For a long time the most frequently used was Ansfield's protocol,
also called Mayo clinic protocol. It comprises of a daily dose of
12mg of 5-FU per kg, given intravenously during five successive
days, and repeated every month (1,2). This schedule was created
in late 50s by Ansfield (1), soon after 5-FU synthesis by Duschinsky
and Heidelberger in 1957(3). Common side effect of this treatment
is myelosuppression manifested as neutropenia, rarely as thromboicytopenia,
and very rarely as anemia. The onset of neutropenia is 8 to 10 days
after the start of chemotherapy, and in most cases with spontaneous
recovery. Mucositis can sometimes appear 3 to 5 days after the start
of chemotherapy, most often manifested as stomatitis, and very rarely
as pharyngitis and esophagitis. Diarrheic syndrome is common, in
most cases mild and spontaneously cured. Nausea and vomiting are
also mild and well tolerated with standard antiemetic therapy (4,5).
Cardiotoxicity, manifested as myocardial ischemia, is a rare side
effect (6). Poor results of therapy with 5-FU given as bolus have
induced trials with different modes of 5-FU application. Sullivan
in 1960, Krant in 1961 and Staley in 1962 conducted trials with
infusion application (7,8), but it was not accepted widely. The
interest for infusion application was renewed by Seifert in 1975
(9), and Lokich definitely confirmed advantages of this approach
(10,11). The response rate was higher and myelotoxicty lower, but
severe mucositis emerged as a main side effect. Protracted infusion
therapy also caused a new side effect, hand-foot syndrome (12,13),
manifested in 25-30% of patients (14). Poor results of 5-FU monotherapy
induced the use of combined chemotherapy, adding nitrosourea compounds
(mainly methyl-CCNU) to 5-FU, but this combination was compromised
by higher myelotoxicity, without better therapeutic response (15).
Combination of 5-fluorouracil with biomodulators
Modulation of 5-FU is widely used to enhance its therapeutic activity.
The most commonly used modulator is leucovorin (calcium folinate).
The improvement in response rate is not followed by markedly enhanced
toxicity, especially considering nausea and vomiting. There was
some increase of diarrhea onset, associated with regimens using
high-dose leucovorin (16). Mucositis appears in higher percentage
than in 5-FU monotherapy, severe (grades 3 and 4) in 22% of patients.

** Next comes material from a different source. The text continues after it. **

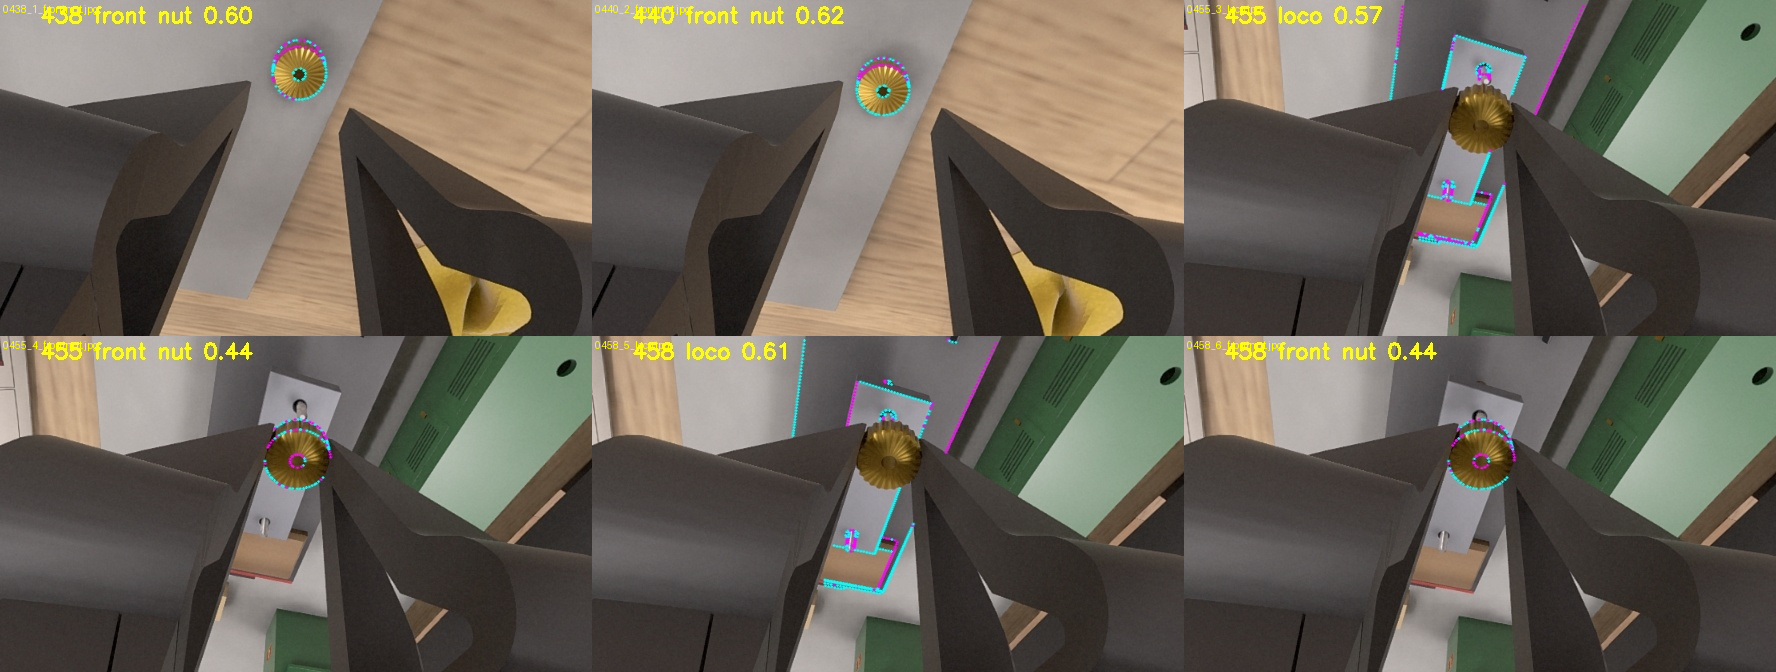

Other approaches are reduction of nucleotide pool by Phosphonoacetyl-L-Aspartate
(PALA), not widely accepted because of strong toxicity, including
cerebellar ataxia, hypoalbuminemia, etc. (16). Combinations with
methotrexate or with interferon are only slightly more effective,
but with additional toxicity (16).
Capecitabin
Capecitabin is a new orally administrable fluoropirimidine. Schedules
with chronic dosing are designed to mimic continuous infusion of
5-FU, so the treatment-related adverse events are similar to these
caused by protracted infusion therapy. Hand-foot syndrome appears
in 40-50% of patients, diarrhea in 40%, nausea in 35%, vomiting
in 20%, and mucositis in 25% of patients (17).
Tomudex
This thymidilate synthesis inhibitor provoked enthusiasm in last
decade as efficient and low-toxic drug, but was not accepted widely
in colorectal cancer treatment (18).
Irinotecan
In standard dosage of 350mg/m2 this drug causes common but also
some specific adverse reactions (19). Myelotoxicity is in 80% patients
manifested as neutropenia, median on day 5 after chemotherapy. Severe
neutropenia of grade 4 was noticed in about 40% patients sometimes
manifested as febrile neutropenia. Anemia was registered in 60%
pts, mainly of mild degree. Thrombocitopenia is a rare side effect,
appearing in 7% of patients. Side effect specific for irinotecan
and present in 83% of patients is acute cholinergic syndrome, manifested
as sweating, salivation, lachrymation, myosis, and abdominal cramping.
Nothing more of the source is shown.